Beyond cancer, SHP2 inhibitors show promise in treating rare developmental disorders known as RASopathies, including Noonan Syndrome and Neurofibromatosis Type 1. Noonan Syndrome, often caused by gain-of-function PTPN11 mutations, leads to developmental abnormalities and increased cancer risk due to hyperactivated RAS/MAPK signaling. Inhibiting SHP2 could normalize these pathways, potentially addressing symptoms like hypertrophic cardiomyopathy, growth retardation, and cognitive impairment. Similarly, in Neurofibromatosis Type 1, which involves mutations in the NF1 gene affecting RAS signaling, SHP2 inhibitors could offer a way to manage tumor development and other associated complications.
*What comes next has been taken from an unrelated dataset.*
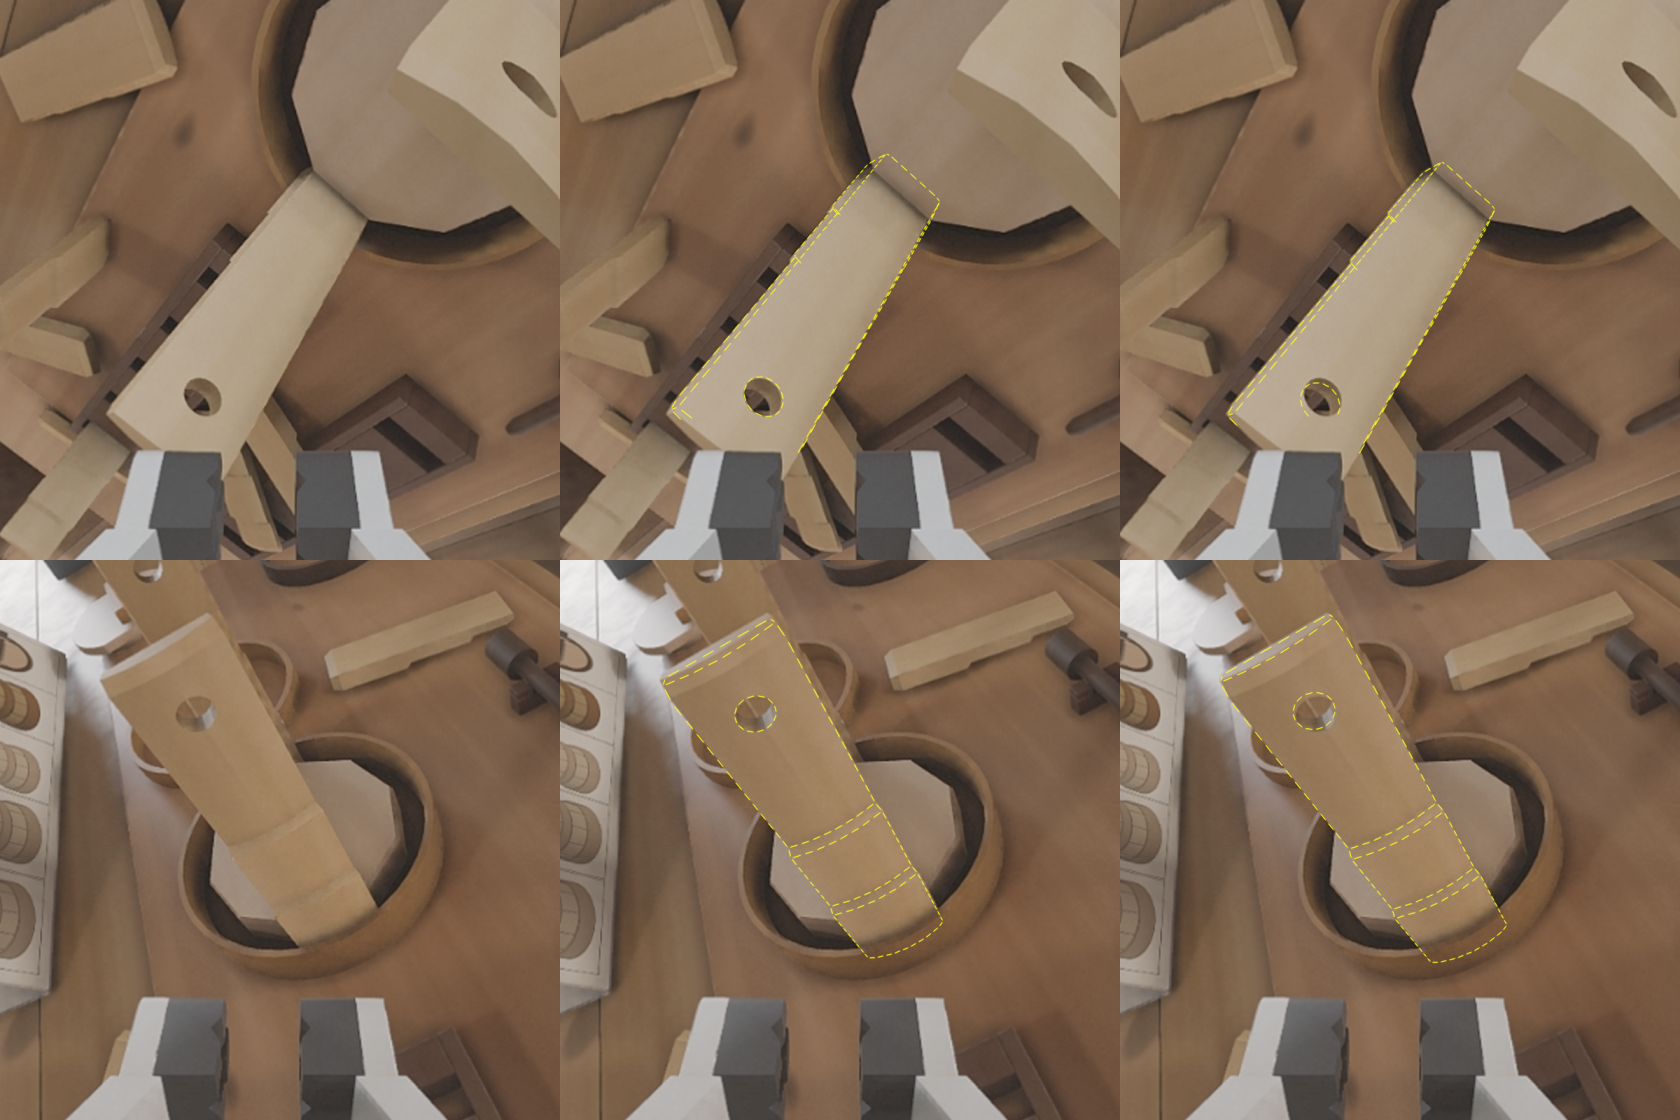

Current Progress and Clinical Landscape
Several SHP2 inhibitors have advanced into clinical trials, demonstrating the growing interest in this class of drugs. Key compounds include TNO155, RMC-4630, PF-07282489 (formerly ARRY-558), and BBP-398. These agents are primarily in Phase 1 or Phase 2 clinical trials, evaluating their safety, tolerability, and preliminary anti-tumor activity.
TNO155, one of the first SHP2 inhibitors to enter clinical development, is currently in Phase 1 and Phase 2 trials for various metastatic solid tumors, including non-small cell lung cancer with KRAS mutations. RMC-4630 has also shown anti-tumor activity in initial Phase 1 trials for tumors with diverse RAS pathway mutations, such as KRASG12C, KRASG12D, and BRAF Class 3. Both TNO155 and RMC-4630 are being investigated as single agents and in combination with other targeted therapies, like MEK inhibitors or KRAS inhibitors, to enhance efficacy and overcome resistance mechanisms.
PF-07282489, an allosteric SHP2 inhibitor, is designed to overcome bypass signaling that leads to resistance in various oncogene-addicted solid tumors. BBP-398 (formerly IACS-15509) is another SHP2 inhibitor undergoing Phase 1 and Phase 1B studies for advanced solid tumors, including non-small cell lung cancer with KRAS mutations, often in combination with immunotherapies like nivolumab. While no SHP2 inhibitor has yet received market approval, ongoing research and clinical progress highlight a promising outlook for these targeted therapies.